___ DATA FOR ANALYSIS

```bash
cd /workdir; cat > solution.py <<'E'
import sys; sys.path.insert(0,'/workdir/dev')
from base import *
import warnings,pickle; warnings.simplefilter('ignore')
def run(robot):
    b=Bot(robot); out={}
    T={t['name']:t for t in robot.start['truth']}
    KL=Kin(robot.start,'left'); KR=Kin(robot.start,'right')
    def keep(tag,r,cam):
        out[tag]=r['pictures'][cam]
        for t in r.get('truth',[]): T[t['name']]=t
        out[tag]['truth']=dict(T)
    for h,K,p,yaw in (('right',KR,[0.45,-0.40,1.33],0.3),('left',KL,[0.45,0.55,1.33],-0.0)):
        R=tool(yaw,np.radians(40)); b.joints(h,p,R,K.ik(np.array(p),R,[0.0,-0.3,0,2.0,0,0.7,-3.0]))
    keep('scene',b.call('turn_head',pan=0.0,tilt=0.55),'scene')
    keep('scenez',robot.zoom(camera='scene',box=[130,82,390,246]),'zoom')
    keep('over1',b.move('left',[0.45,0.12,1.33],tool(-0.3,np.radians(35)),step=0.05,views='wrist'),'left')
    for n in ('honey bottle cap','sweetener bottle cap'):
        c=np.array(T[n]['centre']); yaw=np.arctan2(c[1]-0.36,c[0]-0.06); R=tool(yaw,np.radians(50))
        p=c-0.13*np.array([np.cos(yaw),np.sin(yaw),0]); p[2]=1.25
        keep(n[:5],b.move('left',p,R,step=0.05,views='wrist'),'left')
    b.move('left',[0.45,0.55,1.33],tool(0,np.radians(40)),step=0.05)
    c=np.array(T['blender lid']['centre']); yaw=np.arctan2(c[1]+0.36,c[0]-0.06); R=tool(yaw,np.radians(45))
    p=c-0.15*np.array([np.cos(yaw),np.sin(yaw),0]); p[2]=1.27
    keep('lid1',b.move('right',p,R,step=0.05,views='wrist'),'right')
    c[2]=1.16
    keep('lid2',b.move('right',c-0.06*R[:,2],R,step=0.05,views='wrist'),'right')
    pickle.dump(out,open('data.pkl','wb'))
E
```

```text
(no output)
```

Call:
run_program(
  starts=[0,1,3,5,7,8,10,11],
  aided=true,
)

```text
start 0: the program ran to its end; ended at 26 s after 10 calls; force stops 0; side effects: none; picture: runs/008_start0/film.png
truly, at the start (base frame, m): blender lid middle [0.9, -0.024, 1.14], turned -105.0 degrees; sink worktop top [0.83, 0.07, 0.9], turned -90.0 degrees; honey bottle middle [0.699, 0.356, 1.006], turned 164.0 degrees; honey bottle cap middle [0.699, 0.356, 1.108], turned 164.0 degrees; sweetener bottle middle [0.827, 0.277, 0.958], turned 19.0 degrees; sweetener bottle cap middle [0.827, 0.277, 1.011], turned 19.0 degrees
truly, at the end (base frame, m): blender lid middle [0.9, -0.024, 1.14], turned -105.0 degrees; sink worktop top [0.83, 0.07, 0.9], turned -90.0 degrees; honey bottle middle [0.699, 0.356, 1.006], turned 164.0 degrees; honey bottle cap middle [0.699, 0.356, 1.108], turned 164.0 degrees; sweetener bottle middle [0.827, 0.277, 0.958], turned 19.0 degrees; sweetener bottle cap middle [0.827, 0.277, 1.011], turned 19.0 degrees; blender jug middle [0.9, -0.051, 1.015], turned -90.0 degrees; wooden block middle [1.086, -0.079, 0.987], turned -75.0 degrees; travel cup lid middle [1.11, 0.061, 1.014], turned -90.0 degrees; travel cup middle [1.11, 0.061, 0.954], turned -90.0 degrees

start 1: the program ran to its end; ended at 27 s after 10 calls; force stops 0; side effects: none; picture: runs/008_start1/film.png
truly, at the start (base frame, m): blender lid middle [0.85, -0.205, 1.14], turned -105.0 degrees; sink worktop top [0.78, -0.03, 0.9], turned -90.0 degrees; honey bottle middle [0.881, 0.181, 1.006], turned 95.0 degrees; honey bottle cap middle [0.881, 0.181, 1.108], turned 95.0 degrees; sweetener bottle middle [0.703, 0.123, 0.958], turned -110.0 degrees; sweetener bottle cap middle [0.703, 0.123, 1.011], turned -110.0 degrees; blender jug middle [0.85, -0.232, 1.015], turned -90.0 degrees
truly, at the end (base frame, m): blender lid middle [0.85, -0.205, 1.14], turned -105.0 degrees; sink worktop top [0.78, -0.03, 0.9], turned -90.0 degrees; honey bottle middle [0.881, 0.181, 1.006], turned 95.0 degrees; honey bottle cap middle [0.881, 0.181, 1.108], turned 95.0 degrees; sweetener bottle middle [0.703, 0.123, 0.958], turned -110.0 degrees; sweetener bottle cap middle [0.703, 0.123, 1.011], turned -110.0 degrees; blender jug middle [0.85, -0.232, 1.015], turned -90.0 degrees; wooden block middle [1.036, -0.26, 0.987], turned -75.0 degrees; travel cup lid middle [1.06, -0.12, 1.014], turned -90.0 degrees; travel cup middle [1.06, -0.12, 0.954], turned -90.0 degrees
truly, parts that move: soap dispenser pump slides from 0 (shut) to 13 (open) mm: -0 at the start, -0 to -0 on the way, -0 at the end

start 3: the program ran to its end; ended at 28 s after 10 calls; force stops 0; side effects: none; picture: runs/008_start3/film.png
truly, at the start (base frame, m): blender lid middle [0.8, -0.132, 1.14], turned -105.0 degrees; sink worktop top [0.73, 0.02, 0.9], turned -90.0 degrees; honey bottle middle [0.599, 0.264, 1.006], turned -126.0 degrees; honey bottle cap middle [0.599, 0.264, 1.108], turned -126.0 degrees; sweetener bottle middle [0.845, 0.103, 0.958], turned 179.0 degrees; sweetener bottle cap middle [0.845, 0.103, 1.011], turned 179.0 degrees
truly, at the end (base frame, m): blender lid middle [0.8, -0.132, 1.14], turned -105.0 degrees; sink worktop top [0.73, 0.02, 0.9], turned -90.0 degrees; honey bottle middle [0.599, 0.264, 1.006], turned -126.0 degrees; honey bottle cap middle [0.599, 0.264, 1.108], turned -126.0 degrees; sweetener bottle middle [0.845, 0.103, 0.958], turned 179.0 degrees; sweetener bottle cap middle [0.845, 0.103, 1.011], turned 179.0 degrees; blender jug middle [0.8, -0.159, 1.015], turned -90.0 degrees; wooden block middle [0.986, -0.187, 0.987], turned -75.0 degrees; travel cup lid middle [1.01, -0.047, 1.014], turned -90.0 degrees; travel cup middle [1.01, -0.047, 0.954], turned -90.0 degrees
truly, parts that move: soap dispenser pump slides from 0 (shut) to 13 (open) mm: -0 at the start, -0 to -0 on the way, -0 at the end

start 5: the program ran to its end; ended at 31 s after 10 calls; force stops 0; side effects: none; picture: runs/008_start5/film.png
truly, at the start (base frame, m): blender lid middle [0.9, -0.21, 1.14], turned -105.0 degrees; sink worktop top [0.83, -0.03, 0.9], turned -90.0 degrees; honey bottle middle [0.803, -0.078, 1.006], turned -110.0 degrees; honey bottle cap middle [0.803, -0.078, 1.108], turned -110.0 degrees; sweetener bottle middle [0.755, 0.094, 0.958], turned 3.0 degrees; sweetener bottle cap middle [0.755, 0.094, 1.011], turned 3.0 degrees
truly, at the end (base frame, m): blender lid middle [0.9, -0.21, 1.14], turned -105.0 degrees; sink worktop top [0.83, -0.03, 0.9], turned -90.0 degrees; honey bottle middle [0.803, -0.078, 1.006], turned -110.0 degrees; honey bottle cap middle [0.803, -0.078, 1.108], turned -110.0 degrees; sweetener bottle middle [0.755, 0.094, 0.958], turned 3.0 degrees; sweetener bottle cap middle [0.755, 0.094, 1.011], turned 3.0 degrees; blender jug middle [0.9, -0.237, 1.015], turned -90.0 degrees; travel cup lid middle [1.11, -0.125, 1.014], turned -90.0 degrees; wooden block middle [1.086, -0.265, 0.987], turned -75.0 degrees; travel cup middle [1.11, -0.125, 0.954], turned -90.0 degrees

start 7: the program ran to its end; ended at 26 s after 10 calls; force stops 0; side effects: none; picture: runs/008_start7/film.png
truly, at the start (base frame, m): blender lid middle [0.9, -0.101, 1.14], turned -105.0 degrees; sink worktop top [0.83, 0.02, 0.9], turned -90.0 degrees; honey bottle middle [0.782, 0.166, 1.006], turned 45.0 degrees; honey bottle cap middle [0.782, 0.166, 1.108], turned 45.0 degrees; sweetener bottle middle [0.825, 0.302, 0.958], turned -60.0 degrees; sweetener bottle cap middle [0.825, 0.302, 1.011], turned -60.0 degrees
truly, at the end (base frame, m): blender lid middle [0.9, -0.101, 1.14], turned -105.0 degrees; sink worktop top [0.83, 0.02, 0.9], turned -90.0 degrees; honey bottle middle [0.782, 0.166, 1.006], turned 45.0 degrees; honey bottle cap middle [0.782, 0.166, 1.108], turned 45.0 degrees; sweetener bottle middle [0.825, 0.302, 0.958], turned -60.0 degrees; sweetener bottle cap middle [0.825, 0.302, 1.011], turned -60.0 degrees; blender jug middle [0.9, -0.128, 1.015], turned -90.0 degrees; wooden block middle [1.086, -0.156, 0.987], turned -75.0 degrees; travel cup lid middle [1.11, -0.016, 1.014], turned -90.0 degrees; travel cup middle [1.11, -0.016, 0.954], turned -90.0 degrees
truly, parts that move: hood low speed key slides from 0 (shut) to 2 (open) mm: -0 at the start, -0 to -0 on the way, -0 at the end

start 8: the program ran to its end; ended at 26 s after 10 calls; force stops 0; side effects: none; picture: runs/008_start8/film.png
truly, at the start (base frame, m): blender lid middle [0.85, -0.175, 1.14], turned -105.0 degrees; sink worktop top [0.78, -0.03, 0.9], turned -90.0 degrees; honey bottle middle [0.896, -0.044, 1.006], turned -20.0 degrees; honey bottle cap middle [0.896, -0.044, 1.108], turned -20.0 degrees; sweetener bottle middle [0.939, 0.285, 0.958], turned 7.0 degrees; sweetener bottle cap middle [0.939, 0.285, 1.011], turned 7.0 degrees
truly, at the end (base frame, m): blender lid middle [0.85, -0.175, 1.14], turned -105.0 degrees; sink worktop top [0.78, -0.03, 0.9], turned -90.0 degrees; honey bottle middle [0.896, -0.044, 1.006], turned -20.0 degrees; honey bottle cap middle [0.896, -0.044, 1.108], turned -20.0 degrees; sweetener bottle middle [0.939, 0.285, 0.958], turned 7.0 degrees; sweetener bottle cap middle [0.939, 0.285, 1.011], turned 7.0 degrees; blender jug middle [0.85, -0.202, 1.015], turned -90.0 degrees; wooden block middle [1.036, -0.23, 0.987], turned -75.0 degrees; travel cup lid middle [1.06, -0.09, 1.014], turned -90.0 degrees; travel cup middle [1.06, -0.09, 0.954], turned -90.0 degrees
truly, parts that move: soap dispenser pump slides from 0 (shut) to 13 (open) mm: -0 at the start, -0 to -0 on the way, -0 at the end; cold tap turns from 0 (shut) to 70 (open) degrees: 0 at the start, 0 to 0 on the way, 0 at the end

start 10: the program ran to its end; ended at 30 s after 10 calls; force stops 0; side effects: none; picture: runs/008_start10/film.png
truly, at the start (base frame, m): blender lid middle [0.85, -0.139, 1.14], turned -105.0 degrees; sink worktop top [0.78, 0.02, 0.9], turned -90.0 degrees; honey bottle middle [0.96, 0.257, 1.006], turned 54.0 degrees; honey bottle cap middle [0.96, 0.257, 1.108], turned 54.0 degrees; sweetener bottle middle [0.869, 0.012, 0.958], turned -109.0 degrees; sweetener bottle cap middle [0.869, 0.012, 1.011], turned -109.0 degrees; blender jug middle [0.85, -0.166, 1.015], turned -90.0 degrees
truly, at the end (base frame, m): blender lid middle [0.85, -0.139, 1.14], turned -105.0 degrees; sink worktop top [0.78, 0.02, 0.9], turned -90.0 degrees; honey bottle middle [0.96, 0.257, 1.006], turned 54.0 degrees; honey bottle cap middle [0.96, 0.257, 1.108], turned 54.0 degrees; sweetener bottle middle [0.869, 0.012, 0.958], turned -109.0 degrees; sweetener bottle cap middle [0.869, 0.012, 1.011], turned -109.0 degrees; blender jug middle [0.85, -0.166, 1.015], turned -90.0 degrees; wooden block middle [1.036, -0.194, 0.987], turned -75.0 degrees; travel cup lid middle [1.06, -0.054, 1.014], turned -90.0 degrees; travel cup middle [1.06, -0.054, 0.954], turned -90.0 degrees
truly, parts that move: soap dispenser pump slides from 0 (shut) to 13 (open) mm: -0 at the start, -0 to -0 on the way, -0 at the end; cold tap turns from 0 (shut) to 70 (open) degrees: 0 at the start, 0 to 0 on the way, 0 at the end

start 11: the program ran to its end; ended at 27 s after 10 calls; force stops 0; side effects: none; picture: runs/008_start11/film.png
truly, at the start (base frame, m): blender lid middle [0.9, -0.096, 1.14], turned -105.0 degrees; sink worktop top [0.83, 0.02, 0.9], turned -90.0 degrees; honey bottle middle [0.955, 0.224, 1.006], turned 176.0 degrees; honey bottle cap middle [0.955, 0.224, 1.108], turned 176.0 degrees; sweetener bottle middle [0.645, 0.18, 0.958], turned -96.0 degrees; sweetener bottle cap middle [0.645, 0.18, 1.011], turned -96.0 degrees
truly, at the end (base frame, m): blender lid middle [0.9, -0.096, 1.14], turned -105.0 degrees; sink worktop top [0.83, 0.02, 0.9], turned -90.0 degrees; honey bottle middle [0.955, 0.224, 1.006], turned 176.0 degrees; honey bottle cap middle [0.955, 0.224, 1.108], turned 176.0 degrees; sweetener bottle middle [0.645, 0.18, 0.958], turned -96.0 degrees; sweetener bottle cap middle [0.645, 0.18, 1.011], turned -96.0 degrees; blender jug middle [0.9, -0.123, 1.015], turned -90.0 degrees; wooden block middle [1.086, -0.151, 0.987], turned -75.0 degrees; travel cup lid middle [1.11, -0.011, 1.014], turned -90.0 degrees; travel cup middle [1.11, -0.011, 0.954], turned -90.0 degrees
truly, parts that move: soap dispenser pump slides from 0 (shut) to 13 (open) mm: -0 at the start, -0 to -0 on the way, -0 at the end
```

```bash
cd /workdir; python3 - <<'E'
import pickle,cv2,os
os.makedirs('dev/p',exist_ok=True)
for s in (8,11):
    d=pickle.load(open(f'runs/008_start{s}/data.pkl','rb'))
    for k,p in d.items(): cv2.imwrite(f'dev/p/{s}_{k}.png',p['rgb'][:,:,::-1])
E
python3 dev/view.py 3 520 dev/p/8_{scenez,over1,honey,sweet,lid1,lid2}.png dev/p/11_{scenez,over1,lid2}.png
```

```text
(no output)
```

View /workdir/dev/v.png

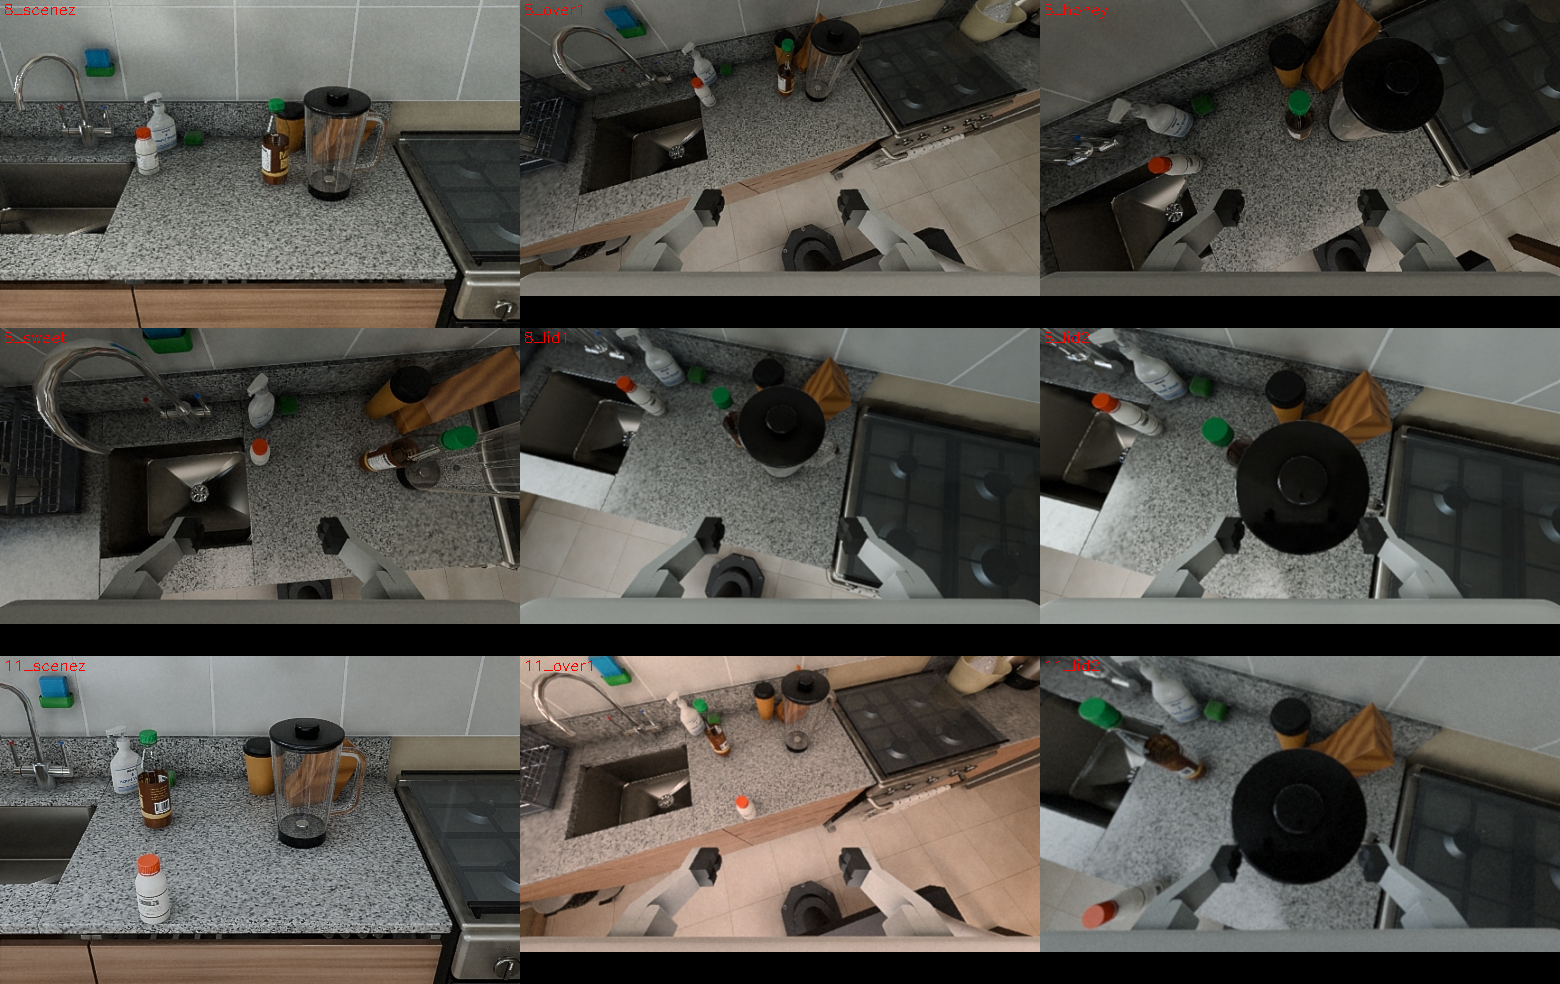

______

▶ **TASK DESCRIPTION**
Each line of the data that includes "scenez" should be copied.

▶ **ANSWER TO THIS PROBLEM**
    keep('scenez',robot.zoom(camera='scene',box=[130,82,390,246]),'zoom')
python3 dev/view.py 3 520 dev/p/8_{scenez,over1,honey,sweet,lid1,lid2}.png dev/p/11_{scenez,over1,lid2}.png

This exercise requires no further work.